It's depressing, isn't it? Women of a certain age are so used to being told they should expect their libido to fail, that they approach menopause fully expecting to swap their G-strings for fleecy dressing gowns. Nearly 80 per cent of women attending sex therapy clinics suffer from low sexual desire, a condition with symptoms that include: loss of sexual “spark”; little desire to initiate sex; aversion to sexual overtures; and pain on intercourse. The causes? Extreme tiredness, stress, depression, use of antidepressants (bit of a catch-22 that one) and general unhappiness in a relationship.
Female sexual arousal disorder or hypoactive sexual desire disorder may be related to ailments that affect blood flow. For example, a 1987 study showed that 78 per cent of women being treated for raised blood pressure had difficulty in becoming sexually aroused, but it could also occur as a result of heart disease, diabetes, thyroid problems, surgery, multiple sclerosis, obesity, taking antihistamines, narcotics, the list goes on.
It's a well-known fact that expectation influences outcome. Actually it's a scientifically proven theory. In 1963 the Harvard psychologist, Robert Rosenthal, and Lenore Jacobson, the principal of an elementary school in San Francisco, collaborated on a study which demonstrated that if teachers are led to expect enhanced performance from some children, then the children do indeed perform better. Known as the Pygmalion effect, the theory could just as easily be applied to assumptions about female sexual function in later life.

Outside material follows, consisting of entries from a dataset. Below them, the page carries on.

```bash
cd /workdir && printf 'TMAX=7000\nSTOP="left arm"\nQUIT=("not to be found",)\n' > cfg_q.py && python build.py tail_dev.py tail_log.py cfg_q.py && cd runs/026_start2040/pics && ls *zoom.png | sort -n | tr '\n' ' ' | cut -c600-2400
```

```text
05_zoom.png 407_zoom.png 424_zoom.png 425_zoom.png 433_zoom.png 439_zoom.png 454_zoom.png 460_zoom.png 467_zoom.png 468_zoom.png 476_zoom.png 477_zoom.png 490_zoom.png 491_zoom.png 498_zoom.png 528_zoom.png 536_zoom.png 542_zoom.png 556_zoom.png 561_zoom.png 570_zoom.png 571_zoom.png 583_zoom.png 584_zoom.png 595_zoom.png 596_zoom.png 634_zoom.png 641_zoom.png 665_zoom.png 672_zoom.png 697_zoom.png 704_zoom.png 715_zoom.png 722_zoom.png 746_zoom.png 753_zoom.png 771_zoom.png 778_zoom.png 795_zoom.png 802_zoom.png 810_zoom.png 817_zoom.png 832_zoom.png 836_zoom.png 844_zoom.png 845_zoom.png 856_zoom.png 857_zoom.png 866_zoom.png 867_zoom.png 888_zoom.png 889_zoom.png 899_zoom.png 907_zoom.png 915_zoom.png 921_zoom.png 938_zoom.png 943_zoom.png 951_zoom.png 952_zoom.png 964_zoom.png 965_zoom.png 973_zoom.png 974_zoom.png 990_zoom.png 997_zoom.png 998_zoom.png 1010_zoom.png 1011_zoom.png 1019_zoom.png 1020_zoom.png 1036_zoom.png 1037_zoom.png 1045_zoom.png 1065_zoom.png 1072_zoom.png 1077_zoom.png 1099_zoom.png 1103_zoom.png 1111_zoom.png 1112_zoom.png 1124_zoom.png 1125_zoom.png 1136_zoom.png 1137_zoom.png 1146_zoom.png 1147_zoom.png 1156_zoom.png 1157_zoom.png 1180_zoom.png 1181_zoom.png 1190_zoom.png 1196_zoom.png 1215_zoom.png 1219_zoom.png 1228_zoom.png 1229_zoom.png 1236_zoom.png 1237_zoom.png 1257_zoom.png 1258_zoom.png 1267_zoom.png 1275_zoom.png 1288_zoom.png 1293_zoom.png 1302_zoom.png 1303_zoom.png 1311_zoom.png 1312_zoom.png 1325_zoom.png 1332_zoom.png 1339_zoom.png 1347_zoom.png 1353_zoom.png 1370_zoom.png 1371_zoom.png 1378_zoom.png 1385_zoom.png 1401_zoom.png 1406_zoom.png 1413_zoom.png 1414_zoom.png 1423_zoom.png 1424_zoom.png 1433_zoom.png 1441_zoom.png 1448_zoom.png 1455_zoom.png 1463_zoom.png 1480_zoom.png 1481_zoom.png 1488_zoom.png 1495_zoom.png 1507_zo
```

So, although it is my duty to point out that your inability to respond to your “someone special” could be an indication that you are suffering from a “condition”, I also suspect that older women who are primed to believe that their libidos will fail them are simply living up to expectations. Before you pursue some kind of diagnosis I would urge you to consider whether you are expecting your “special someone” to crank up a rusty libido that you have failed to keep oiled.
If you haven't been masturbating, you need to. Invest in a good vibrator such as the Hitachi Magic Wand (www.loveshackuk .com) and use it with a good lubricant. Astroglide is great or you could try the Yes (www.yesyesyes.org ) organic range. You might also want to get some erotic reading from www.lovehoney.co.uk/eroticbookclub . In your own time, reacquaint yourself with the sensations of arousal, penetration and orgasm until you become more confident about your sexual response.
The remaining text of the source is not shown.